The raw numbers also show where pure cosine similarity falls short. At K=5, roughly one third of relevant memories are missed. The gap between R@10 and R@3 tells us the right memories are often present but buried below the top positions. Ranking is the bigger problem than coverage.
Queries that reference specific names, dates, or events are the hardest. Embeddings capture semantic similarity well but struggle with exact entity matching. A query like “When did Caroline go to the LGBTQ support group?” depends on the embedding space placing that specific entity close to the relevant observation. Sometimes it does. Sometimes it does not.
What the benchmark found
I ran seven experiments. Two shipped, five were dropped.
Hybrid scoring blends cosine similarity with keyword token overlap. The token component catches exact matches that embeddings miss — proper nouns, tool names, file paths. NDCG@5 improved by 2.2%.
TF-IDF token weighting makes the keyword component smarter by scoring rare tokens higher than common ones. Another 2.0% NDCG@5 gain on top of hybrid scoring.
The rest did not survive. Re-ranking over-promoted keyword matches. Temporal boosting had too many false positives. Contradiction detection could not distinguish stale facts from related-but-valid ones. Topic-based structural filtering — the most anticipated experiment, inspired by MemPalace’s reported 34% gain — hurt results because the derived topics were too coarse. And a larger embedding model gained roughly 5% but at 13x the cost.
The experiments that failed taught me more than the ones that shipped.
Best numbers
Full LoCoMo (1650 queries, 2541 observations) with all shipped improvements:
R@5: 0.705 NDCG@5: 0.651
R@10: 0.764 NDCG@10: 0.673From pure cosine on raw turns (R@5: 0.599) to hybrid scoring with TF-IDF on distilled observations — a 10.6% absolute improvement.
The biggest single gain was not an algorithm. It was input quality.
Distilled facts outperform raw conversation turns by a wider margin than any retrieval technique.
What this means
I spent most of the time optimizing retrieval. The two algorithmic improvements that shipped account for about 4% combined. Distillation — the step that runs before retrieval even starts — accounts for 7%.

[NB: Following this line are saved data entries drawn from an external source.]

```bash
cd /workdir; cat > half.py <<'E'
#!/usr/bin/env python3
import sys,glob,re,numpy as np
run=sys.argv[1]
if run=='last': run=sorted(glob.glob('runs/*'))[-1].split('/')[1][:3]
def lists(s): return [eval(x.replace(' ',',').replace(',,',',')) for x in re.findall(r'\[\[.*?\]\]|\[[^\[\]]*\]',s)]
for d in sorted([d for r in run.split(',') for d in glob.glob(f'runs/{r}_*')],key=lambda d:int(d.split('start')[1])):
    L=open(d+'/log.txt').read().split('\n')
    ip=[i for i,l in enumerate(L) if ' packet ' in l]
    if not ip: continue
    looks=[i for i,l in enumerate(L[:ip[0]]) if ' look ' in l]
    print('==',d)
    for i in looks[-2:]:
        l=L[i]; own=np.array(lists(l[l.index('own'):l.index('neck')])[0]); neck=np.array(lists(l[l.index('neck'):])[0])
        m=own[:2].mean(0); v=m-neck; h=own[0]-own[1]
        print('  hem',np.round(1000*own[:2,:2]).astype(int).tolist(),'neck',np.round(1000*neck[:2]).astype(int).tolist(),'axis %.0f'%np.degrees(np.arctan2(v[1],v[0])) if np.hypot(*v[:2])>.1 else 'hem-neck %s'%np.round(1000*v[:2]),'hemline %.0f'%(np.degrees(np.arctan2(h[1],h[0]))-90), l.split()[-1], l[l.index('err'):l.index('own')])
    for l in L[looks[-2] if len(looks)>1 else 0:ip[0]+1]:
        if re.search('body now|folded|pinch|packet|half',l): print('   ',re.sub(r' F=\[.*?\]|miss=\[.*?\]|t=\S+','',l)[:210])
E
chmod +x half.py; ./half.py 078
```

The same pattern held for topic filtering. MemPalace’s structural filtering works because their topic assignments are high quality. My keyword-derived topics were noise. The mechanism is right. The data quality is the bottleneck.
Every future improvement to Acolyte’s memory follows from this: invest in what the distiller produces, not in how the retrieval searches it. Better observations make every retrieval technique work better. Better retrieval cannot fix bad observations.